Et comme il glisse une gracieuse offrande dans la main de Mme Miff, sa mine rechignée se détend, et son vieux chapeau s’incline et craque avec sa maigre et sèche figure.

Mme Miff se remet à épousseter et à battre ses coussins, car on lui a dit que le gentleman au teint cuivré avait les genoux sensibles ; mais son œil brillant, son œil de loueuse de chaises reste fixé sur le jeune couple qui se promène dans l’église. « Hum !… tousse Mme Miff dont la toux est plus sèche que le foin de ses coussins, vous reviendrez nous voir un de ces quatre matins, mes petits poulets, ou je me trompe fort. »

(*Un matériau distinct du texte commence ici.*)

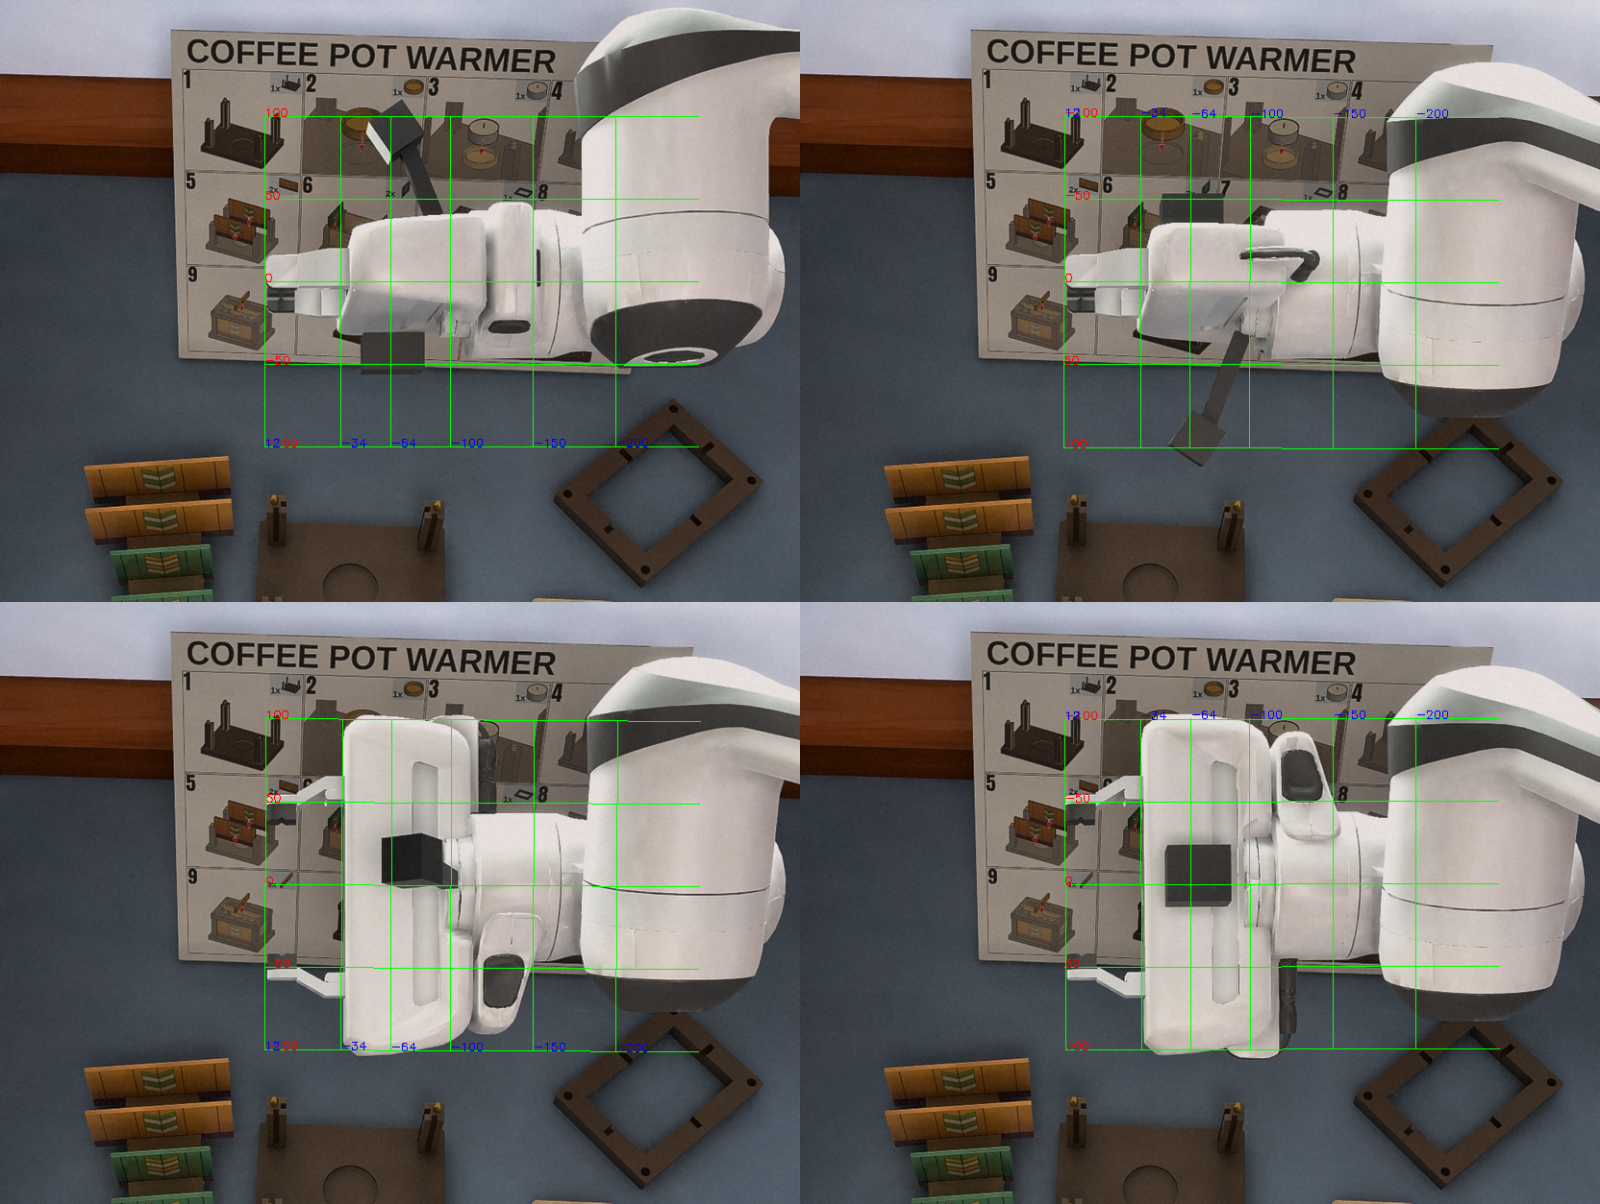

Ils regardent une pierre scellée dans le mur et élevée à la mémoire d’une personne. Ils sont assez loin de Mme Miff, mais Mme Miff peut voir, du coin de l’œil, que la jeune fille s’appuie assez fort sur le bras du jeune homme, et que la tête de celui-ci se penche sur elle.

« Bien, bien, dit Mme Miff, vous pourriez faire pis, car vous êtes vraiment un joli petit couple ! »

La remarque de Mme Miff n’a rien de personnel. Elle parle tout bonnement au point de vue commercial. Elle n’est guère plus curieuse de couples que de cercueils. Elle est si roide, si sèche, si maigre, cette bonne vieille dame ! Vraiment elle est aussi sympathique que ses bancs, et sensible comme un copeau. M. Sownds, qui a pris de l’embonpoint, et qui a de l’écarlate dans son costume, a un tout autre caractère. Debout sur les marches avec Mme Miff, il dit, en voyant le jeune couple s’éloigner :

« Elle a vraiment une jolie tournure, n’est-ce pas ? Et aussi, je crois, une jolie figure, autant que j’en puis juger (car Florence en s’éloignant baissait la tête). Enfin, madame Miff, dit M. Sownds qui s’en lèche les barbes, c’est ce que l’on peut appeler un vrai bouton de rose. »

Mme Miff fait, de son vieux chapeau, un signe d’assentiment de complaisance, mais, au fond, elle trouve le propos si léger de la part de cet officier de la paroisse, qu’elle se dit que, pour tout l’or du monde, elle ne consentirait pas à devenir la femme de M. Sownds, tout bedeau qu’il est.